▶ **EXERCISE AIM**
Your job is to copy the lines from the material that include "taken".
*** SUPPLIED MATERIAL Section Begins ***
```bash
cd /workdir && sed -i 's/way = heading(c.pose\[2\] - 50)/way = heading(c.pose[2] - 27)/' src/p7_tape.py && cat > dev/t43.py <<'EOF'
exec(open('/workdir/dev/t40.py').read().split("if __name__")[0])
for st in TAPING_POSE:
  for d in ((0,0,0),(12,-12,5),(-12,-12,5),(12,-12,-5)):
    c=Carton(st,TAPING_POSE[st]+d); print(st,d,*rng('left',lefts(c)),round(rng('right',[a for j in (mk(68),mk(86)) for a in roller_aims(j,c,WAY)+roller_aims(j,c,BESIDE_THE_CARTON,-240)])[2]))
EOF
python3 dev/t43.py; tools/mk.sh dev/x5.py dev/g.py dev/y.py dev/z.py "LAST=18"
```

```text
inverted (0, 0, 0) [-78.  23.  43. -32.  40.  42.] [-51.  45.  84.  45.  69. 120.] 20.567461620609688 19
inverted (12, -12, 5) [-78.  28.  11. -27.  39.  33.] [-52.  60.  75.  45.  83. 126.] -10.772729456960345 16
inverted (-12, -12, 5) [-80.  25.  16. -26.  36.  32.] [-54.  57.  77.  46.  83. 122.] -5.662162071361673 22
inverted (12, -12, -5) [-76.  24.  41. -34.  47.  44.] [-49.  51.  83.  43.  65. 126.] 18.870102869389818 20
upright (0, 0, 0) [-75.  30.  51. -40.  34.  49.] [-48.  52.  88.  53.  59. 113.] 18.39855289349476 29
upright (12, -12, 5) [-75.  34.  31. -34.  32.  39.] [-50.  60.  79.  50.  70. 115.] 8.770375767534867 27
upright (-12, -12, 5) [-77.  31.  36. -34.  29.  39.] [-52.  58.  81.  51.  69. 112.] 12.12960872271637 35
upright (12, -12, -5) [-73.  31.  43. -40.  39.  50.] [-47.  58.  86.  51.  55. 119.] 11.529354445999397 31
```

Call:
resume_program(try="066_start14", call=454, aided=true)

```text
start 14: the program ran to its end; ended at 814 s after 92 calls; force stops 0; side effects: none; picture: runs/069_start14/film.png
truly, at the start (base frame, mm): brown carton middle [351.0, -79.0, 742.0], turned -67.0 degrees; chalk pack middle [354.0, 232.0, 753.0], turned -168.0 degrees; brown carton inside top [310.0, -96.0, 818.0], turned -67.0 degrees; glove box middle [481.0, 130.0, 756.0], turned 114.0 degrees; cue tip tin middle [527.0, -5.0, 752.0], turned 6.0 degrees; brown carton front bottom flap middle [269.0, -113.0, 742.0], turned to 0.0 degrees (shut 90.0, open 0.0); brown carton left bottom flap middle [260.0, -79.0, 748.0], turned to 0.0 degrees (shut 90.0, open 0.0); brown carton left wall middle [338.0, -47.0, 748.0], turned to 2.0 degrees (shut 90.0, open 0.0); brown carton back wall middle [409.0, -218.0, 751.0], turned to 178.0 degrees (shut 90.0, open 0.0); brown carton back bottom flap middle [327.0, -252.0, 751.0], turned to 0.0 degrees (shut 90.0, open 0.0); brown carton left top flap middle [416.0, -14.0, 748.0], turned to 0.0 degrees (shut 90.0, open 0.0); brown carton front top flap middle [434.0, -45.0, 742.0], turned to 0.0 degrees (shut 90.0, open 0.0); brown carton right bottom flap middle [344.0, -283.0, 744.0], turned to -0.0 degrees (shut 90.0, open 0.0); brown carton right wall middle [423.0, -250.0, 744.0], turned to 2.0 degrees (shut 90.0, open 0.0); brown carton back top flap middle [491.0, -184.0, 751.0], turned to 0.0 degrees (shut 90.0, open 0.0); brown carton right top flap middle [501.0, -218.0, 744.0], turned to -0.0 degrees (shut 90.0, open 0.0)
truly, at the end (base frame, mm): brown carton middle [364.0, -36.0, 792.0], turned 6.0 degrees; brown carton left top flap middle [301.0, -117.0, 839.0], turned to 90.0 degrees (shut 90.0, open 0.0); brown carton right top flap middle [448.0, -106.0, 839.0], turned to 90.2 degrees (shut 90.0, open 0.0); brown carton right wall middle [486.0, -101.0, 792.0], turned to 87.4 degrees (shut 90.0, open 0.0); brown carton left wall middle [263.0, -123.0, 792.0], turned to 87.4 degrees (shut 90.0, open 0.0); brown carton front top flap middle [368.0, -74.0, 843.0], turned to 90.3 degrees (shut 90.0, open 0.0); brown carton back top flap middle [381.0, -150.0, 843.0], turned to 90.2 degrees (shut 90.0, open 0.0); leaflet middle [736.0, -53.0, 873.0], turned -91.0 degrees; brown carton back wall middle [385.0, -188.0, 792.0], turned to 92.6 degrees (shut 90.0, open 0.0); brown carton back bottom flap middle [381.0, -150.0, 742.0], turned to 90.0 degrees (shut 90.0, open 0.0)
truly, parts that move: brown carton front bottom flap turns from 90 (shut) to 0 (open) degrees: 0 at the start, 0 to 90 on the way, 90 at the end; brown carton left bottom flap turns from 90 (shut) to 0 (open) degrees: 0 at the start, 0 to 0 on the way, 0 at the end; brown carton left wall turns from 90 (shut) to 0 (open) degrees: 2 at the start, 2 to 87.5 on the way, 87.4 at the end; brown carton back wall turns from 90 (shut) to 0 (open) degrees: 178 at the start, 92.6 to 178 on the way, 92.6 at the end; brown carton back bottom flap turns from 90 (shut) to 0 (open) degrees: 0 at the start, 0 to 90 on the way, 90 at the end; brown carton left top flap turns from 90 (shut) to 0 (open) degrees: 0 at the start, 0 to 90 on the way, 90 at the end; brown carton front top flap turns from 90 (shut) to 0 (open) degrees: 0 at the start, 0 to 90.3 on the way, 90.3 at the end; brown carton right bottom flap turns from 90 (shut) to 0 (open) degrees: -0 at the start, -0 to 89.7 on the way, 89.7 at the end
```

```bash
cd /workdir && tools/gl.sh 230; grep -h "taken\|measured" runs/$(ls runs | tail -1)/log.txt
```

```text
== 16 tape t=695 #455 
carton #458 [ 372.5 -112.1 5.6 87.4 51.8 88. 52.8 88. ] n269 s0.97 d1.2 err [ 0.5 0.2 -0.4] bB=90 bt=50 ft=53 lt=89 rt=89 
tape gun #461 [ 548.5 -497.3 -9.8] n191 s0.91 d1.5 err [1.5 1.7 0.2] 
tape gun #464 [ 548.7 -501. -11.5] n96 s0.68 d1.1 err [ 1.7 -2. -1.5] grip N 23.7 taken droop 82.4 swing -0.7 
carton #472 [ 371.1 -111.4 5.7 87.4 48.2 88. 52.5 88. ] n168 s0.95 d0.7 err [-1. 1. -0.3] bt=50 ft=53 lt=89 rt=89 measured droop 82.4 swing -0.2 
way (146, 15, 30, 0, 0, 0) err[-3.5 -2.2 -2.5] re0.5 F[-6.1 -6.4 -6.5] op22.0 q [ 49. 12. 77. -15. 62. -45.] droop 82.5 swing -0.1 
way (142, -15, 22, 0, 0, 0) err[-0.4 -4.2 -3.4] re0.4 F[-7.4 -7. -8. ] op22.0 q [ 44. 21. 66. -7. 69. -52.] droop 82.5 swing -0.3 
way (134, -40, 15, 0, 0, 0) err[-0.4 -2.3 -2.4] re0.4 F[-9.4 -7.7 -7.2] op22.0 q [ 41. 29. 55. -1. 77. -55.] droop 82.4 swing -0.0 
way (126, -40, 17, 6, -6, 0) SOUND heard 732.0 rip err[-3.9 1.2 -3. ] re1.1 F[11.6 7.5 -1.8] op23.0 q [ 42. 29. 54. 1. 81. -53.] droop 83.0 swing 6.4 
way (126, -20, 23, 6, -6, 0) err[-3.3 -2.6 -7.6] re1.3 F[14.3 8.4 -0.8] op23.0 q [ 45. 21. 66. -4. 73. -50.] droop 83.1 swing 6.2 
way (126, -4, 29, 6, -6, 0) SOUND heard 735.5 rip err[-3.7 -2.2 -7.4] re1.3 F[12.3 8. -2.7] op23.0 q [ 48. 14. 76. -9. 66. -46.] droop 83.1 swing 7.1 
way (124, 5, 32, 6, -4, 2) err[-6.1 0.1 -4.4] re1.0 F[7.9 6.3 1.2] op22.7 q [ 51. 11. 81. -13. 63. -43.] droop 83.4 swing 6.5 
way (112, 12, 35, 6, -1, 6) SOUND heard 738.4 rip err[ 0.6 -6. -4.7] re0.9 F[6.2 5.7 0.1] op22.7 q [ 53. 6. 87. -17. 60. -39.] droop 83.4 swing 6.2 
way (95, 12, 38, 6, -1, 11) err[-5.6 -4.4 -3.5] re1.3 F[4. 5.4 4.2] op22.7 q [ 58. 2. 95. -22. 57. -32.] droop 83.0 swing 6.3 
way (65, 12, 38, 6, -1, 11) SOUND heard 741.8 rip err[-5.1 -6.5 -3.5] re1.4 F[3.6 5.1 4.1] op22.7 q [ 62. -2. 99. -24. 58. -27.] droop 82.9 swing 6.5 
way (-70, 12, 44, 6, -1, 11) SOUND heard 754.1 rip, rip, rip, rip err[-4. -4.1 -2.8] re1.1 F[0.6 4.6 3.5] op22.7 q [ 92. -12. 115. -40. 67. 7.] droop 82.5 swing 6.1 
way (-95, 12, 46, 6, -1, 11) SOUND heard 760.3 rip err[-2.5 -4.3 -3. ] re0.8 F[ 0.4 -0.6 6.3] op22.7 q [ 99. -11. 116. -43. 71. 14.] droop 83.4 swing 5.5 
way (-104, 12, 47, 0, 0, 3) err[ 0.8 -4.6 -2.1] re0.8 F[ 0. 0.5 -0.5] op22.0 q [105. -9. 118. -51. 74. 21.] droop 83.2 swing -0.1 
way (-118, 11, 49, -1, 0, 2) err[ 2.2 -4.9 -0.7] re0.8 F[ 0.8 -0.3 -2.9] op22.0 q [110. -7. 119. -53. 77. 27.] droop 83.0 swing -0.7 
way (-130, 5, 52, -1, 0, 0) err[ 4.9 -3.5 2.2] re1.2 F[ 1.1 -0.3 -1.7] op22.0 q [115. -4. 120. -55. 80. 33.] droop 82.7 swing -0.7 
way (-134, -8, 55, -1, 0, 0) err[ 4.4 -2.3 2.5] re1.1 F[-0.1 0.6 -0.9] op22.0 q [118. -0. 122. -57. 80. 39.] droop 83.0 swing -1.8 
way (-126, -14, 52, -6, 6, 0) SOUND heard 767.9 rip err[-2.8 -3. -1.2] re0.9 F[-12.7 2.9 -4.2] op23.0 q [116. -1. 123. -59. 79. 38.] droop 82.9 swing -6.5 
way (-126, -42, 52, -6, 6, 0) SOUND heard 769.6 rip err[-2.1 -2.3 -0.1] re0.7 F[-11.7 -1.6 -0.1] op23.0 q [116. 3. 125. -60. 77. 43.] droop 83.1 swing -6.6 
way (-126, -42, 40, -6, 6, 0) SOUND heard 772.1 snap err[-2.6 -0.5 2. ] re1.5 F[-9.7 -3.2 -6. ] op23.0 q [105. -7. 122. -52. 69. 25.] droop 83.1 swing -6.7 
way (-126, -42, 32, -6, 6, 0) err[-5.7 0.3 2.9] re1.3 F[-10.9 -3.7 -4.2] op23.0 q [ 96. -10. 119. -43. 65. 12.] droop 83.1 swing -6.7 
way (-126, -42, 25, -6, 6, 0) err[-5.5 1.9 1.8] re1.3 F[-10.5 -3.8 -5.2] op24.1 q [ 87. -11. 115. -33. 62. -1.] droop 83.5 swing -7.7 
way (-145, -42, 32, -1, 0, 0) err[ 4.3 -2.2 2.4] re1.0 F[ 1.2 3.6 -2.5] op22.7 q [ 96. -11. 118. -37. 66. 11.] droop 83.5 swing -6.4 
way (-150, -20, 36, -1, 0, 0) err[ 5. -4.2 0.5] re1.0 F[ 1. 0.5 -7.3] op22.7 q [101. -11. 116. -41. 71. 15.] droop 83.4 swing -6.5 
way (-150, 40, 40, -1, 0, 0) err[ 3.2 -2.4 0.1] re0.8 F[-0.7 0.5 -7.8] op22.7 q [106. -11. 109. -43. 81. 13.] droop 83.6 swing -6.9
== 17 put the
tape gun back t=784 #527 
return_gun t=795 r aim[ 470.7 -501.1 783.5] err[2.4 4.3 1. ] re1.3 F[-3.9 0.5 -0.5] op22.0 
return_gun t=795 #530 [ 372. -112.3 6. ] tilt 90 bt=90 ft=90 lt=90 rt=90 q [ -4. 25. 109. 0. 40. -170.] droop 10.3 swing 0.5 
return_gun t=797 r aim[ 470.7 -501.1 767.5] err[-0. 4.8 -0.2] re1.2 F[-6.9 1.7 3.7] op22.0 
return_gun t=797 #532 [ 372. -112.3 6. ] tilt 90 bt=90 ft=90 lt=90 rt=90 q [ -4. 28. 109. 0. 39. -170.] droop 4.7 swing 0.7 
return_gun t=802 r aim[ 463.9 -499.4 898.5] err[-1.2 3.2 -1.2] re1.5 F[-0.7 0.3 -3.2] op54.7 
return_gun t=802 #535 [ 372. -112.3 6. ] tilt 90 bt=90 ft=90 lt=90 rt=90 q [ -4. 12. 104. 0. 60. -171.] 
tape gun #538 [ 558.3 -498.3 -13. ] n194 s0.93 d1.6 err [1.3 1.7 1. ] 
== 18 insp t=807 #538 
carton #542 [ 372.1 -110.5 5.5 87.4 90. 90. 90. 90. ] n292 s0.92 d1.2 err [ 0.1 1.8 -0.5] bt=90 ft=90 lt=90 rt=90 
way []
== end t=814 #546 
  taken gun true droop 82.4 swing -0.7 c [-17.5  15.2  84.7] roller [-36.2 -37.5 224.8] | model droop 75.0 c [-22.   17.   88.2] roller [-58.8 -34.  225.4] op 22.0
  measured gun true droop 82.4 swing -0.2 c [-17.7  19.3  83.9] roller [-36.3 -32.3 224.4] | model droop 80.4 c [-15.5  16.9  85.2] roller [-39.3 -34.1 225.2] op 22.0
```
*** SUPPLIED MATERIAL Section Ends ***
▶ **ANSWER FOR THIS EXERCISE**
cd /workdir && tools/gl.sh 230; grep -h "taken\|measured" runs/$(ls runs | tail -1)/log.txt
tape gun #464 [ 548.7 -501. -11.5] n96 s0.68 d1.1 err [ 1.7 -2. -1.5] grip N 23.7 taken droop 82.4 swing -0.7 
  taken gun true droop 82.4 swing -0.7 c [-17.5  15.2  84.7] roller [-36.2 -37.5 224.8] | model droop 75.0 c [-22.   17.   88.2] roller [-58.8 -34.  225.4] op 22.0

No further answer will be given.